Good idea for an OP, done4good.
I suppose my hero has to be former HW champ Joe Frazier.
He was champ from 1968-1973. He grew up poor, in the racist Deep South. He was a Gullah. From what I've read, the local doctor's in Beaufort, S. Carolina, treated whites first, and the local grocery store had a caged parrot that was trained to sing "niggas teefing, niggas teefing". He refused to let any of this racist shit get to him and dreamed of one day emulating his hero, Joe Louis, and becoming HW champ.
Joe and his dad, Rueben, worked on a white-owned farm, together with other black people. Apparently, one day Joe saw a kid on the farm catch a beating that was over nothing, so Joe caught the bus north to first Brooklyn, then Philly, Pen.

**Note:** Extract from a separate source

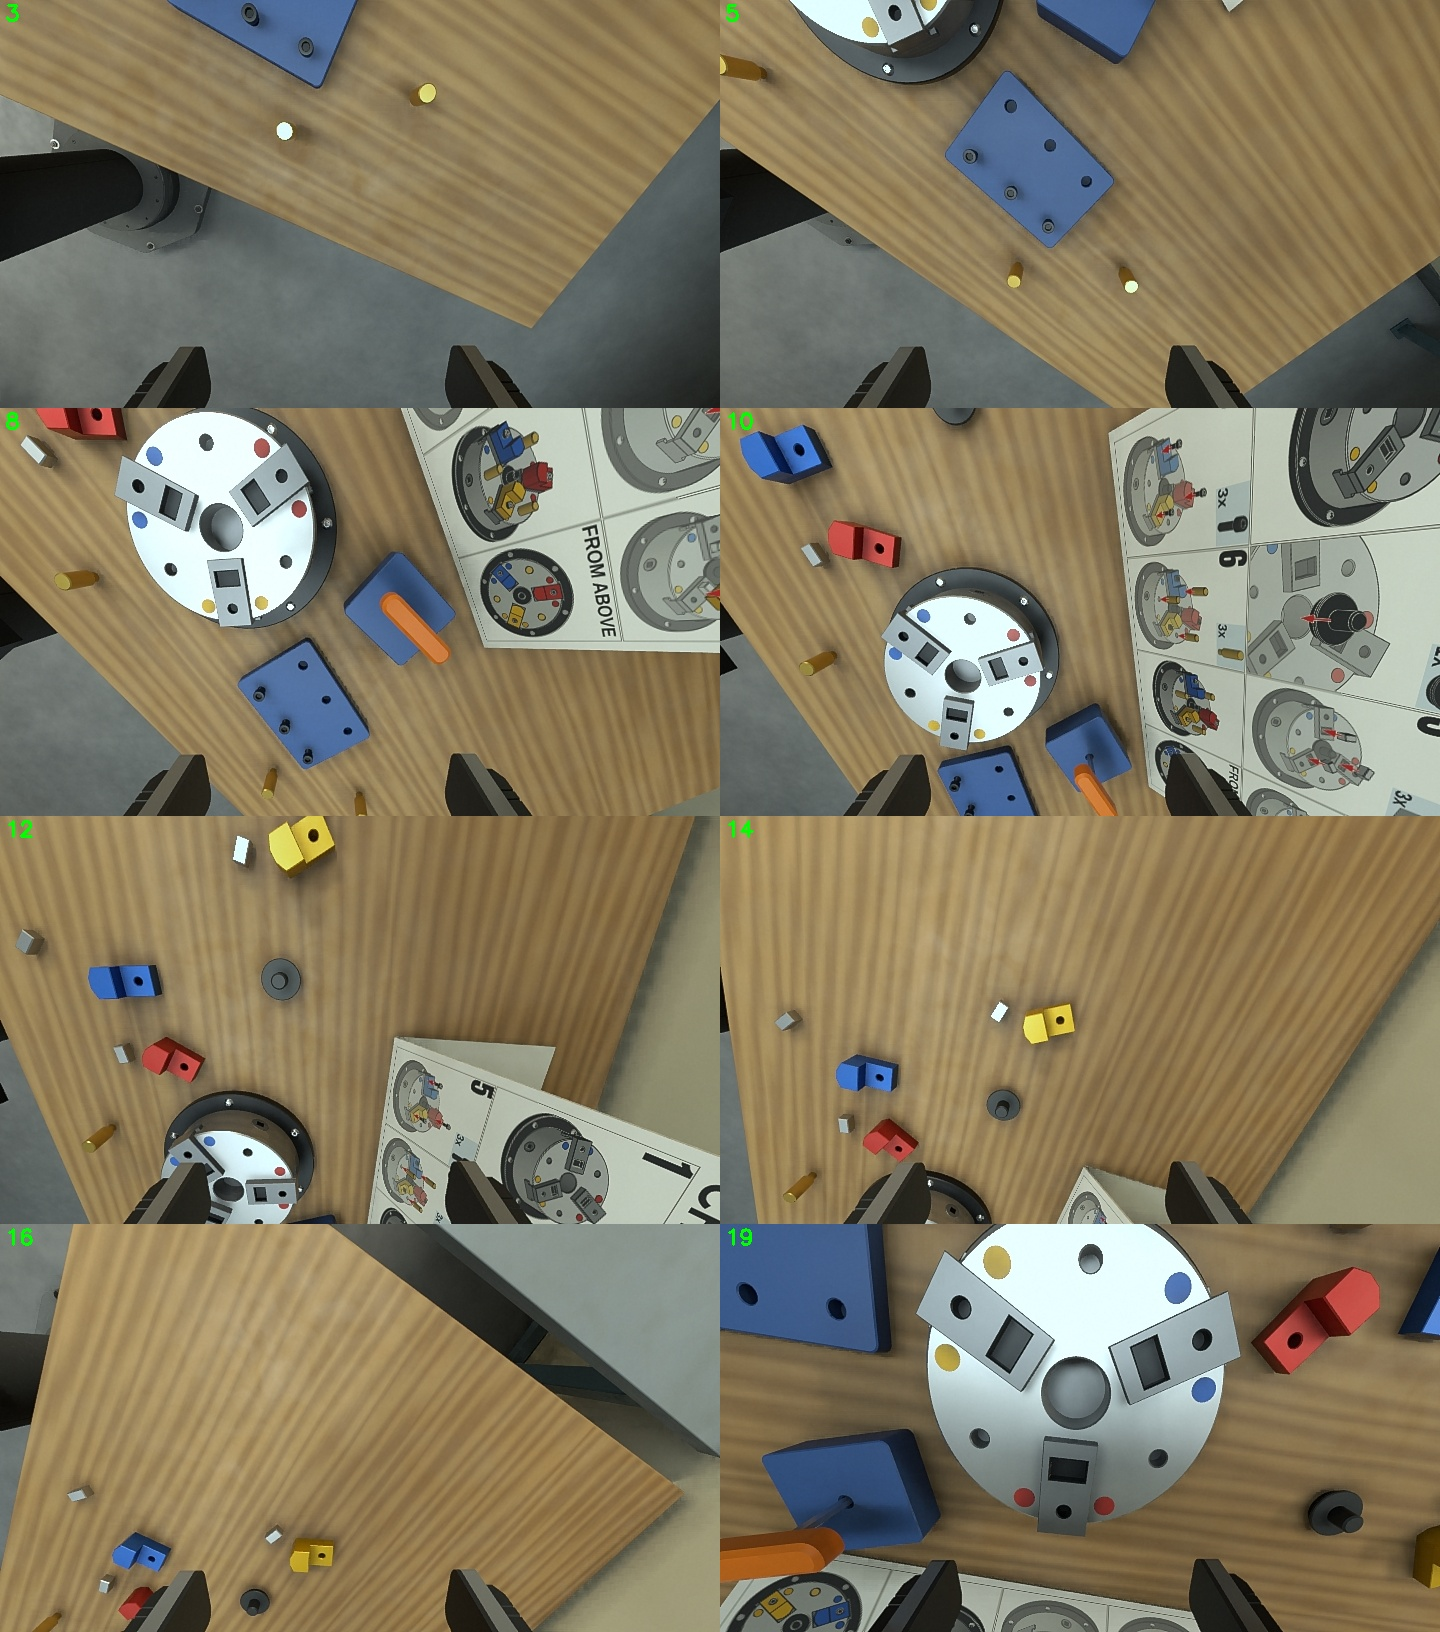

Joe walked into a boxing gym to lose weight and met trainer, Yank Durham. They went to white business groups and black business groups, telling them that one day Joe would be HW champ. They were brushed off - Joe was apparently too small, his arms were too short, he wouldn't amount to anything.
Joe had other ideas. He won the Olympic gold in 1964 and a version of the HW title in 1968,unifying it by beating Jimmy Ellis in 1970. He put up with a lot of shit from Muhammad Ali, giving him three tough fights and beating the crap out of him in 1971 - when they were both closest to their primes.
He also had the guts to share a ring with George Foreman twice - something that Ali ducked out of.
So, there you have it. Joe Frazier (b.1944, d.2011) - tough physically, but even tougher mentally.